(Refiles to clarify reference to Evercore vote in third paragraph.) (The author is a Reuters Breakingviews columnist. The opinions expressed are his own.)
NEW YORK, June 19 (Reuters Breakingviews) - Ken Jacobs finds himself in a rare and enviable position. Lazard’s (LAZ.N) chief executive now has Nelson Peltz’s Trian Partners as his second-largest shareholder. The activist investor reckons the $3 billion Wall Street advisory firm is undervalued and could be worth double in a couple of years - a similar conclusion to one Breakingviews reached in April (See: Lazard Groupon [ID:nL2E8FR31F]). But P eltz isn’t resorting to his usual tactics of demanding a special dividend, a breakup or a change in management to get there. Instead, he says his 5.1 percent stake is a bet on current managers and their plan.
That must really grind the gears of executives and boards from Heinz to Wendy’s [WEN.UL] and State Street (STT.N) to Kraft KFT.N who have been the subject of Peltz’s public protestations over the years. And in 2012’s so-called shareholder spring, Jacobs must be taking heart that he has managed to win over one of the uppity investor brigade’s most exacting practitioners.
Lazard has not completely escaped irate shareholders. The firm’s executive compensation plan won over just 50.6 percent of the votes at the annual meeting at the end of April, though that bested the rejection that met rival Evercore’s (EVR.N) plan to amend its stock compensation program.
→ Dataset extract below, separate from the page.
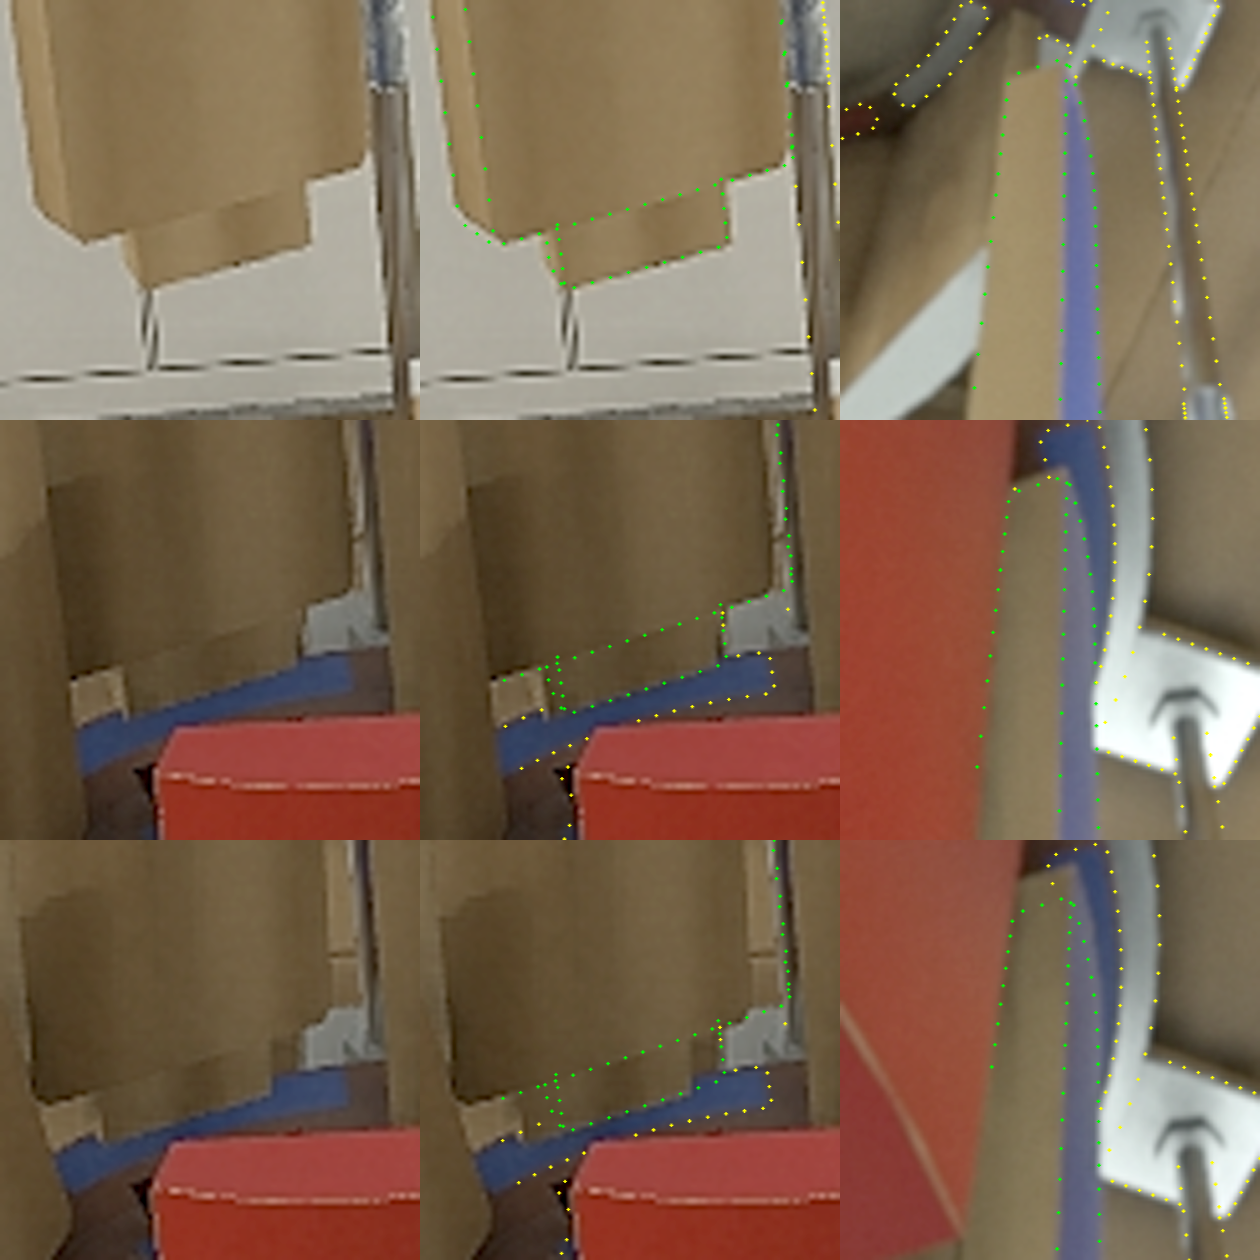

That same week, after discussions with major investors, Jacobs unveiled in his letter to shareholders a great deal more information about the company and his plan to boost shareholder returns.
That seemed aimed at combating investors’ tendency to lump Lazard in with more complex financial institutions exposed to economic woes and regulatory changes. It also highlighted the importance of the asset-management business at the Wall Street firm. It now accounts for almost half of revenue – along with its better known M&A business - and, as Trian points out, as much as 85 percent of last year’s earnings before interest and taxes.
For now, Trian’s stamp of approval serves as a handy fillip to Jacobs’ attempts to extract the most value from the firm for the benefit of its owners. But Peltz is not, by nature, a passive investor. If he thinks Jacobs is slipping up or even dragging his heels, he’s likely to pounce.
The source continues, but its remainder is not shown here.